Then the poet asked for feedback. “What do you think you practiced?”
“I’m wondering the same thing.”, one of the artists responded. “I still don’t know what the goal of this exercise is. I’ve learned that my answers are usually too real, too honest, too detailed. I’m expected to just say “good”. So this exercise feels like it’s trying to teach me the opposite, or maybe help me find a middle ground, which can be good, but then I’d like you to be clear about that.”
Someone else was held captive by the consummate adjective: “I wrote ‘vertwijfeld, dus’, but I’m not sure I actually was vertwijfeld. Maybe I just wrote it because of the way the exercise was phrased.”
Another participant suggested repeating the exercise five times in order to break free from the need to make every sentence true and perfect.
“Words slip through everybody’s fingers.”, the professor chimed in. “Writing can be a kind of test, you write something down to determine whether or not it is really true. But what we want to do with these exercises is to create a playground, a space where it is not possible to make mistakes. Where you can operate without judgement, where these topics are relieved from some of their heaviness.”
“It’s a writing exercise to tinker with words”, the poet maintained. “The exercise is not designed towards linear success, or to provide guidelines for social interaction. We want to invite reflection, crisis and space to play with those sentiments.
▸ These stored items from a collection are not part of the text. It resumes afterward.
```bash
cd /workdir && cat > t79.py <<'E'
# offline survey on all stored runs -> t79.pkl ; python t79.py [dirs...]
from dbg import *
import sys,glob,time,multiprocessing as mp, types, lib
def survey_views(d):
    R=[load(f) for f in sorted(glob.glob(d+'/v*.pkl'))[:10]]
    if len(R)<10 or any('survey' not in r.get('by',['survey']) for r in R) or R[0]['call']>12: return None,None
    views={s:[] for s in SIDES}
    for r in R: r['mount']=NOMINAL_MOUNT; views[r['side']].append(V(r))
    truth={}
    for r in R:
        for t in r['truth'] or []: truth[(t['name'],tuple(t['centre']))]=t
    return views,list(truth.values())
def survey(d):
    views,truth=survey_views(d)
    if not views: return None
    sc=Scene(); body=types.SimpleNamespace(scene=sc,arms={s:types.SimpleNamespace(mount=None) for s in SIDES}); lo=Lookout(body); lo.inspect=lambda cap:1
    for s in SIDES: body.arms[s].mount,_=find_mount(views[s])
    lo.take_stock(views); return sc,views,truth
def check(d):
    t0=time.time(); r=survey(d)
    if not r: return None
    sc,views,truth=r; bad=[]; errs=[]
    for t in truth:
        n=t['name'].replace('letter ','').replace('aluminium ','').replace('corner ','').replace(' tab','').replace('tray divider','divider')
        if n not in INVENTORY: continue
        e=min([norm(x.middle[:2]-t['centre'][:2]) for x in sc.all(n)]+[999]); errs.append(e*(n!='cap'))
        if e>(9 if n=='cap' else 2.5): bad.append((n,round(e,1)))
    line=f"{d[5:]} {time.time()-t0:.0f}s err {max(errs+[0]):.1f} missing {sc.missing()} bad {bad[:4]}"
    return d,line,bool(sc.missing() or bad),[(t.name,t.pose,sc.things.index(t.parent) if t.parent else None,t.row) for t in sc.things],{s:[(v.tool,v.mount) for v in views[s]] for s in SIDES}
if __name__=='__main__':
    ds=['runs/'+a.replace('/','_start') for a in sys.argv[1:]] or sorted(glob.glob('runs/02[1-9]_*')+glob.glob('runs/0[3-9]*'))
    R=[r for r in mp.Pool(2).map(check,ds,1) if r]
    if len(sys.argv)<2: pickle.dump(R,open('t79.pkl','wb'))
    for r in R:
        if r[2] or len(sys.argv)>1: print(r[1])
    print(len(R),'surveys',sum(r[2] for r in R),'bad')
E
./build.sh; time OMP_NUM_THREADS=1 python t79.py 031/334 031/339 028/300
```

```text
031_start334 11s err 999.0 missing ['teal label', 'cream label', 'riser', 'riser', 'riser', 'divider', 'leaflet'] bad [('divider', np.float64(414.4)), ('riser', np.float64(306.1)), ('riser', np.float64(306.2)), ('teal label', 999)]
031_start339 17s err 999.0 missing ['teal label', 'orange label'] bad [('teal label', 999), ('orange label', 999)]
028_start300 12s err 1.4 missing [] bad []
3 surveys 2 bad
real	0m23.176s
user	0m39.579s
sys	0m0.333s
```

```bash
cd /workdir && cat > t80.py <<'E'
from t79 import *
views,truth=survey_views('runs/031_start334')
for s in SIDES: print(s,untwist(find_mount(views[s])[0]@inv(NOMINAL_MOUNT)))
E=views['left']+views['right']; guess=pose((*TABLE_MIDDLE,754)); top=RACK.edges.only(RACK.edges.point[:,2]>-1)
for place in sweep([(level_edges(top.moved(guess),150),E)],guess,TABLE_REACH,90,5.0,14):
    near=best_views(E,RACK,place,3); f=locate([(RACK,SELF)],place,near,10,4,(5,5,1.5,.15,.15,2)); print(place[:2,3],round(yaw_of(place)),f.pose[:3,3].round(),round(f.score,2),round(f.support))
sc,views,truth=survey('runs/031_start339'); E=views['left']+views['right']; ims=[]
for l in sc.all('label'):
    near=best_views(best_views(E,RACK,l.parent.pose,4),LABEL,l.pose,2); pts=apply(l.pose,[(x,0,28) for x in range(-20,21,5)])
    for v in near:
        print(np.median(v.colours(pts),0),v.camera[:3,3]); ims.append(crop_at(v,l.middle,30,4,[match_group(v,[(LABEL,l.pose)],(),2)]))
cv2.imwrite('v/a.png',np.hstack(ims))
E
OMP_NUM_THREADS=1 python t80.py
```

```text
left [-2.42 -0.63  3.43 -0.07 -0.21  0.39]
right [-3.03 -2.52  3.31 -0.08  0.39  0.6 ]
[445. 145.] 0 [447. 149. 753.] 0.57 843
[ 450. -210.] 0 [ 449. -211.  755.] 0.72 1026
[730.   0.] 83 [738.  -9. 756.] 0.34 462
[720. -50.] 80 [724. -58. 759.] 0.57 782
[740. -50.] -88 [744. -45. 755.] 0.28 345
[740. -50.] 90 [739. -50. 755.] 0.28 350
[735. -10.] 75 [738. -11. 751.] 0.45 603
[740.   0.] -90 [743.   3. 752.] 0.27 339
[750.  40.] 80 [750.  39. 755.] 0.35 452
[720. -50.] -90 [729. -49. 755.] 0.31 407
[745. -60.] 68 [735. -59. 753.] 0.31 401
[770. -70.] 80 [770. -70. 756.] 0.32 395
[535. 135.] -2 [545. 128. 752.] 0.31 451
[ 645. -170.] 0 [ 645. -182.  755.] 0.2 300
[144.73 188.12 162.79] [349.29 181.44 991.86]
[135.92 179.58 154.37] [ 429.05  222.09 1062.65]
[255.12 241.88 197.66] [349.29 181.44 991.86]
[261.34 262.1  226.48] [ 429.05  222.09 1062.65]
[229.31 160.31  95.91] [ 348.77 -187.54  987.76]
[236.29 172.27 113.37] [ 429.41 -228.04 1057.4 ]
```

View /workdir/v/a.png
When belabouring a question like ‘How are you?’, which can — or feels like it can — make or break a social situation right at the outset, this is not obvious. “It helps a little, not to tinker with words but to come to an answer that’s both short and personal”, someone said. “It’s obvious that words sometimes don’t mean what they say, but it’s not obvious that there is space to play, that you can’t go wrong. So can you make that explicit?”
A similar discussion arose during the exercise for writing silence. When everybody stops talking, make a list of what you can still hear. Then organise your list: loudest to softest, least irritating to most irritating. In the final step, write a letter to your teacher with complaints and suggestions for improving silence in the classroom.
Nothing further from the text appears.